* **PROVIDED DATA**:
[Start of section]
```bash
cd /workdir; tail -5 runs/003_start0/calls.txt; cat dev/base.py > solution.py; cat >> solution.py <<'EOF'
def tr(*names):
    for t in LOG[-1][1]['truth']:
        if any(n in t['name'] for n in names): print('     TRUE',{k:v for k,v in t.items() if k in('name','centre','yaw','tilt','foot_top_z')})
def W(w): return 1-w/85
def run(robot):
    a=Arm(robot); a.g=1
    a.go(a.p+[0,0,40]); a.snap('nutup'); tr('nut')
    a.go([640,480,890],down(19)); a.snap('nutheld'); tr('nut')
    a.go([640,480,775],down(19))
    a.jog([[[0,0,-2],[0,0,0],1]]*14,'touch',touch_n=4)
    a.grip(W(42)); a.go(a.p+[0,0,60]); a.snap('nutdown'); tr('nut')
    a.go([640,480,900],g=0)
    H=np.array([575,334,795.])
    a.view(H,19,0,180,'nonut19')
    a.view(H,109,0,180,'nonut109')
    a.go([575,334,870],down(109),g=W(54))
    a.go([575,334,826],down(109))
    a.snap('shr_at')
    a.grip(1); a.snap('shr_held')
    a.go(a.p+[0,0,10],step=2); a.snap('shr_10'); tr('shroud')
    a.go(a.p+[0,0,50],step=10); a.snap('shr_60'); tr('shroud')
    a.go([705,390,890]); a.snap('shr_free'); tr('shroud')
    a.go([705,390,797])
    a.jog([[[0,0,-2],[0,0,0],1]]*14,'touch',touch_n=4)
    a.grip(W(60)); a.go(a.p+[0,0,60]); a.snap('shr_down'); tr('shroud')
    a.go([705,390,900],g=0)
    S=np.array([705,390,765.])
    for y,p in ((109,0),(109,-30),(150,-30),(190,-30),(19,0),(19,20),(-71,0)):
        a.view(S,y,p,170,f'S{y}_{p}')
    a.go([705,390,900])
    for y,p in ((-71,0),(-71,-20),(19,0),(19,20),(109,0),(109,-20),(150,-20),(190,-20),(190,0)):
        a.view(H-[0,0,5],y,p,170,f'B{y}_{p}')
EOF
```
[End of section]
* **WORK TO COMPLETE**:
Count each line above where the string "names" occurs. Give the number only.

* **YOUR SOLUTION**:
2